Import contraction and almost zero sales tax on petroleum products may slash the revenue by Rs275 billion to Rs300 billion, said Tarin while talking to The Express Tribune.

The minister was hopeful that the tax target of Rs6.1 trillion would be achieved and cited that he had asked the IRS to collect about Rs5.2 trillion.

Tarin said that the FBR’s target had now been revised and he directed the IRS officers to recover the stuck revenue in cases related to the telecom and banking sectors.

“Overall revenue of about Rs3 trillion is stuck in litigation and I have also directed the FBR to use the Alternative Dispute Resolution Committees (ADRCs) to expedite the resolution of the matter,” he said.

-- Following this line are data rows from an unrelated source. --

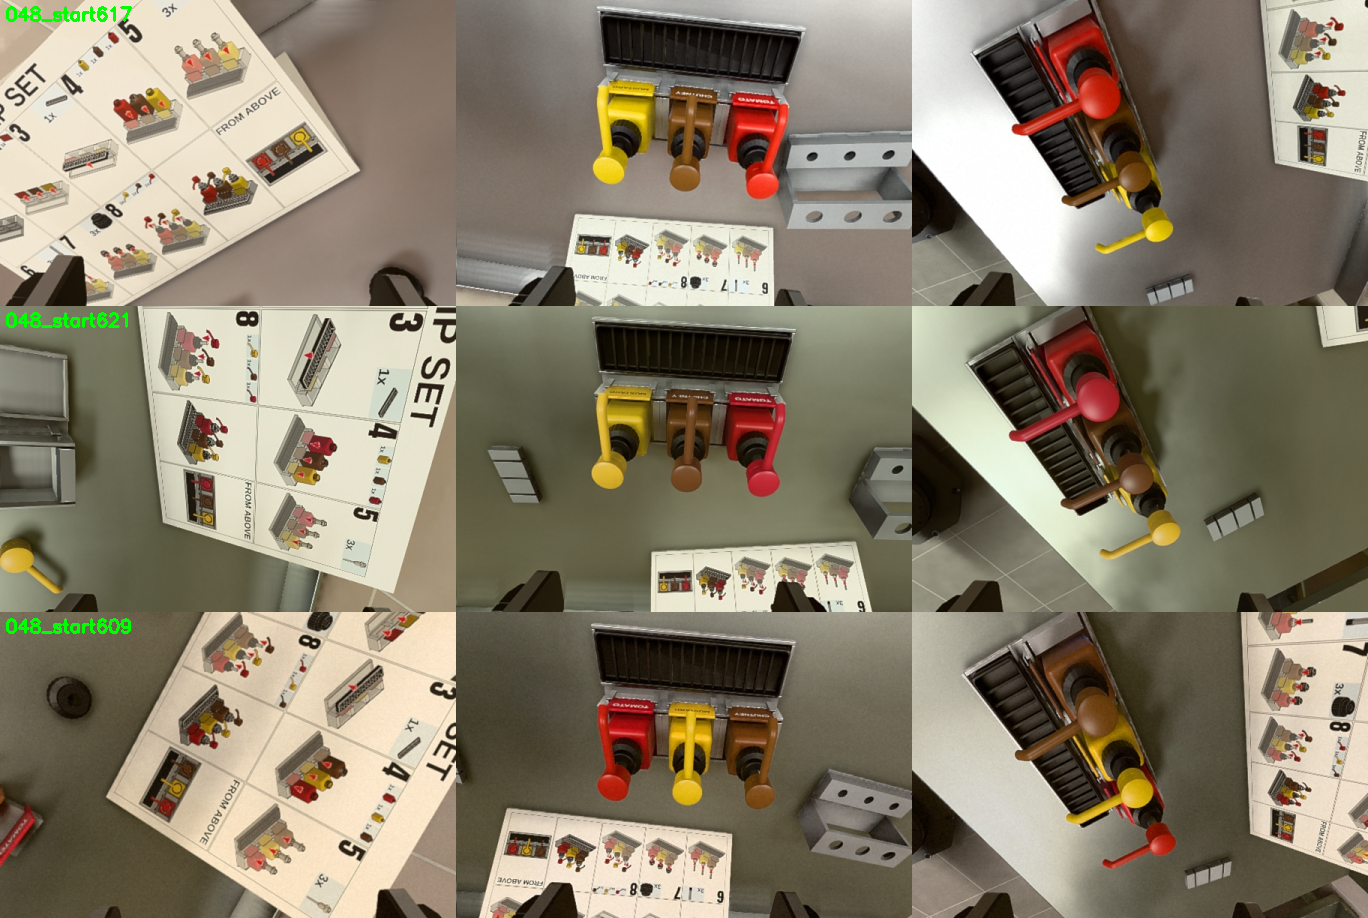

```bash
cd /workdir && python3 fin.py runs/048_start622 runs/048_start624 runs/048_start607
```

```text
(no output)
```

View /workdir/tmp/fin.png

Under a deal with the IMF, the current target of Rs5.829 trillion will go up to Rs6.129 trillion, which will also bring changes to the monthly targets.

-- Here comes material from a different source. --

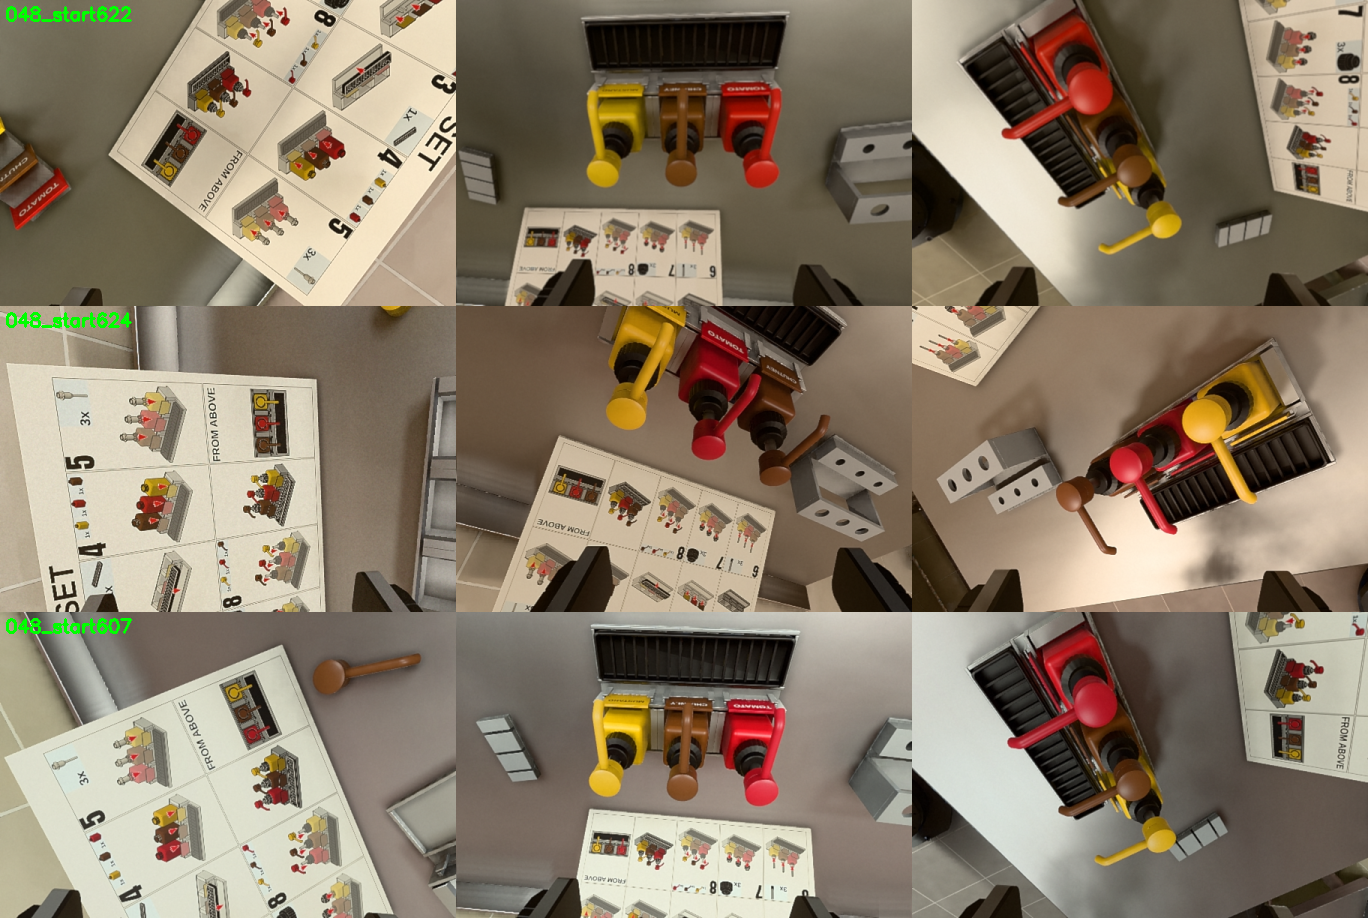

Tarin visited the FBR headquarters days after the tax department missed its monthly target for the consecutive second month.

Overall, the FBR exceeded its seven-month tax collection target by Rs262 billion but it missed the monthly goal for December and January, raising concerns about its ability to achieve the revised target.

The FBR missed the January tax target by Rs27 billion. Against the target of Rs457 billion, the tax authorities provisionally collected Rs430 billion in January.

Last month, the FBR missed the targets of sales tax, federal excise duty and customs duty. But the income tax collection target was surpassed by Rs15 billion.

The finance minister was informed that if the current trend of slowdown in imports continued, there could be a significant shortfall in the tax revenues. This will mainly hurt the collection of field offices that heavily rely on import-related taxes.

However, some of those losses would be compensated due to the mini-budget, the minister was informed.

“We do not have any option but to achieve the target, although the Rs6.129 trillion figure appears to be difficult in the changing circumstances,” a senior FBR official said on condition of anonymity.

According to the sources, Tarin told the chief commissioners that they get increments in salaries based on their performance. He is also expected to meet Customs officials next week to review their performance.

Customs authorities collected Rs548 billion in taxes in seven months, higher by Rs152 billion, or 38%. It was Rs55 billion more than the target.

However, Customs too missed its monthly target for the first time after imports reduced by $1.7 billion in January.

Published in The Express Tribune, February 10th, 2022.